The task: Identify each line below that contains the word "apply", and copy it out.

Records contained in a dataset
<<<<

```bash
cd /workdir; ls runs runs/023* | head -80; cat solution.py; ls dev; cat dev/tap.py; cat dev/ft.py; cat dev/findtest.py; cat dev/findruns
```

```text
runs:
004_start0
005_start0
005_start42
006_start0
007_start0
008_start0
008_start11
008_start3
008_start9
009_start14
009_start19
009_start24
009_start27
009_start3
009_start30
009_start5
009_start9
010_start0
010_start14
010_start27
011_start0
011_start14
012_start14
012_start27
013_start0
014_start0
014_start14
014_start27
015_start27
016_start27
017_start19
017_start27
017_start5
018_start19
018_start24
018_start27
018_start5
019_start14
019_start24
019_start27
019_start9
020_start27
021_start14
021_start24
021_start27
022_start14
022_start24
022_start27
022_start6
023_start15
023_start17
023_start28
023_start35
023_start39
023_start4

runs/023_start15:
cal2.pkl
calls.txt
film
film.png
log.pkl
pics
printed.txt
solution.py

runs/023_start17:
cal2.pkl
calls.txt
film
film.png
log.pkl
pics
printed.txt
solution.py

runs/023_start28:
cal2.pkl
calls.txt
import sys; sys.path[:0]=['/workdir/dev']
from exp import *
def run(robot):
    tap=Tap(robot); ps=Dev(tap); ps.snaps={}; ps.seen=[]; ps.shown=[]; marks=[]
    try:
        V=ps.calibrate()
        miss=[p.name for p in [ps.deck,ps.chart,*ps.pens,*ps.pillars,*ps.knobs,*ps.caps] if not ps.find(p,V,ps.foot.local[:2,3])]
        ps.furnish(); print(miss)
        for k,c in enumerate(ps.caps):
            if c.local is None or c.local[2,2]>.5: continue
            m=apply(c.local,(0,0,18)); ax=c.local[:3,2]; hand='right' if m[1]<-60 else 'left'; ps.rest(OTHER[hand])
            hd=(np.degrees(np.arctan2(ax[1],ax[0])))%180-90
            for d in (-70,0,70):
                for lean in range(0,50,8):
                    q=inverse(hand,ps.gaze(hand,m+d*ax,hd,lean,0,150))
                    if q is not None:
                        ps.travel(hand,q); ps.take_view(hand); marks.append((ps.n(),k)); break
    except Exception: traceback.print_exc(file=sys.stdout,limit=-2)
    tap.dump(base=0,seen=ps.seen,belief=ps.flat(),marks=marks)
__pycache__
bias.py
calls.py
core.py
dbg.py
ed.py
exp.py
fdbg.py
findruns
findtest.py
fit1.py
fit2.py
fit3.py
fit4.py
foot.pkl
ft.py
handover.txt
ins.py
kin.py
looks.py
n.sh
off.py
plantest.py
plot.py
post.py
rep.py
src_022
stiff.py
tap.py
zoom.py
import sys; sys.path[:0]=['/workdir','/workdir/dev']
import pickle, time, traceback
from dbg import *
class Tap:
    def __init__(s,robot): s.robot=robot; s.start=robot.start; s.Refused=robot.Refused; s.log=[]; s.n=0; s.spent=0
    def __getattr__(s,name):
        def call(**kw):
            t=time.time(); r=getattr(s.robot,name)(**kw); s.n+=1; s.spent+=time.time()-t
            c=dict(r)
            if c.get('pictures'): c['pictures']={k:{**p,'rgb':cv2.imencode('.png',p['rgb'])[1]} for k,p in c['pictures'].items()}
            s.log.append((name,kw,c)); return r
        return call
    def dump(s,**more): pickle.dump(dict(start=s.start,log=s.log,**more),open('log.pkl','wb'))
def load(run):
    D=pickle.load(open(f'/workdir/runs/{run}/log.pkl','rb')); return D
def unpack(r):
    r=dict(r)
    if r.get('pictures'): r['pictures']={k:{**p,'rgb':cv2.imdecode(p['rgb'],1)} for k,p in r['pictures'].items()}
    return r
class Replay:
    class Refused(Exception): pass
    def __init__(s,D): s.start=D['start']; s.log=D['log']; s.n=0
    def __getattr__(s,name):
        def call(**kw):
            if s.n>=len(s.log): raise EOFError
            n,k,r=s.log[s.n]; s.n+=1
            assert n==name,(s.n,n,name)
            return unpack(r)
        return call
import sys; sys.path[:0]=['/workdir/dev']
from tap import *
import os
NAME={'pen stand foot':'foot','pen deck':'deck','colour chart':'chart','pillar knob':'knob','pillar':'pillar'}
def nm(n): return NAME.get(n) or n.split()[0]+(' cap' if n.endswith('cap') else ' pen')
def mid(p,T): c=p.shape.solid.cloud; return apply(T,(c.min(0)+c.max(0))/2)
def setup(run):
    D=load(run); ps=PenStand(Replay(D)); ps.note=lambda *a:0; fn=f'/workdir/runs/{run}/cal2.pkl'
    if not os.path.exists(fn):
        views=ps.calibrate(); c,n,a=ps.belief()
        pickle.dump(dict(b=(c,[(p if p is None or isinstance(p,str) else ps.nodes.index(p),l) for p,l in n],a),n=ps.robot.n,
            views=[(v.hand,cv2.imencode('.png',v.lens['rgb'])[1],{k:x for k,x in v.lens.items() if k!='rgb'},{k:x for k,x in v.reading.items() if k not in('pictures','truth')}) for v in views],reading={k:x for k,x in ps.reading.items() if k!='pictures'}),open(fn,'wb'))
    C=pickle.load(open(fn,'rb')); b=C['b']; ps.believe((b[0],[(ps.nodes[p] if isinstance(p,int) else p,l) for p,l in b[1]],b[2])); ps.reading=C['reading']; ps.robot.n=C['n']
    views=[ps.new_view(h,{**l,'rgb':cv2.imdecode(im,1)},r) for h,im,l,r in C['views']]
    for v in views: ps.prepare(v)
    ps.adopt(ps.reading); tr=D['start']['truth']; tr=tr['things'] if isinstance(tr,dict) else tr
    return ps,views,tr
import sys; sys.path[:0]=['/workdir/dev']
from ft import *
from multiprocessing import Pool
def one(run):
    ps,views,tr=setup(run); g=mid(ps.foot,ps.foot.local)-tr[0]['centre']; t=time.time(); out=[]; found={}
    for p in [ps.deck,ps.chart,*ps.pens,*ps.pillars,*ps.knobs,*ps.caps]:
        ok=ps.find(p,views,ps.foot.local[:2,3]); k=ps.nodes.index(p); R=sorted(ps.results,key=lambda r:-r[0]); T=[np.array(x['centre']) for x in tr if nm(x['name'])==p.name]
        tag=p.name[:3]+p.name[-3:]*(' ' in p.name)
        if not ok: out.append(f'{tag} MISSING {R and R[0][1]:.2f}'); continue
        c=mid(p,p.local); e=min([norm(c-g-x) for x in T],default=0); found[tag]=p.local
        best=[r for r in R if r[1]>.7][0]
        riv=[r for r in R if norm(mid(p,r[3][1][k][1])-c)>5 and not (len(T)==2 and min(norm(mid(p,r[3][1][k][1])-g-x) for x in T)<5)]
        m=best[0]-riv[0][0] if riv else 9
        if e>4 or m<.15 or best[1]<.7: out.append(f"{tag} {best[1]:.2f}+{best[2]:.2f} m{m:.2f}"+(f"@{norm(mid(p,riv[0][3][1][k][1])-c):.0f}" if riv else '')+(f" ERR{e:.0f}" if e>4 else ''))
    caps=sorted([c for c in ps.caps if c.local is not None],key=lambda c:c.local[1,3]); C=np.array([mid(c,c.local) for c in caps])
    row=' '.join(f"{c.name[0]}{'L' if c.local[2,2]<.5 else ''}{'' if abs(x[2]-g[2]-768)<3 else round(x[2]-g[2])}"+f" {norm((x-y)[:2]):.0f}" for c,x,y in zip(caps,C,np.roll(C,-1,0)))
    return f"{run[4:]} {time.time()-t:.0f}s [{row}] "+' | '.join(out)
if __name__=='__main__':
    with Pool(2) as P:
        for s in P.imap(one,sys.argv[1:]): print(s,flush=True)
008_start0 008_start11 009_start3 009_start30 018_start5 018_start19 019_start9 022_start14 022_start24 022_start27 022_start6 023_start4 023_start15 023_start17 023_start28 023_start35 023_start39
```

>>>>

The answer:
            m=apply(c.local,(0,0,18)); ax=c.local[:3,2]; hand='right' if m[1]<-60 else 'left'; ps.rest(OTHER[hand])
def mid(p,T): c=p.shape.solid.cloud; return apply(T,(c.min(0)+c.max(0))/2)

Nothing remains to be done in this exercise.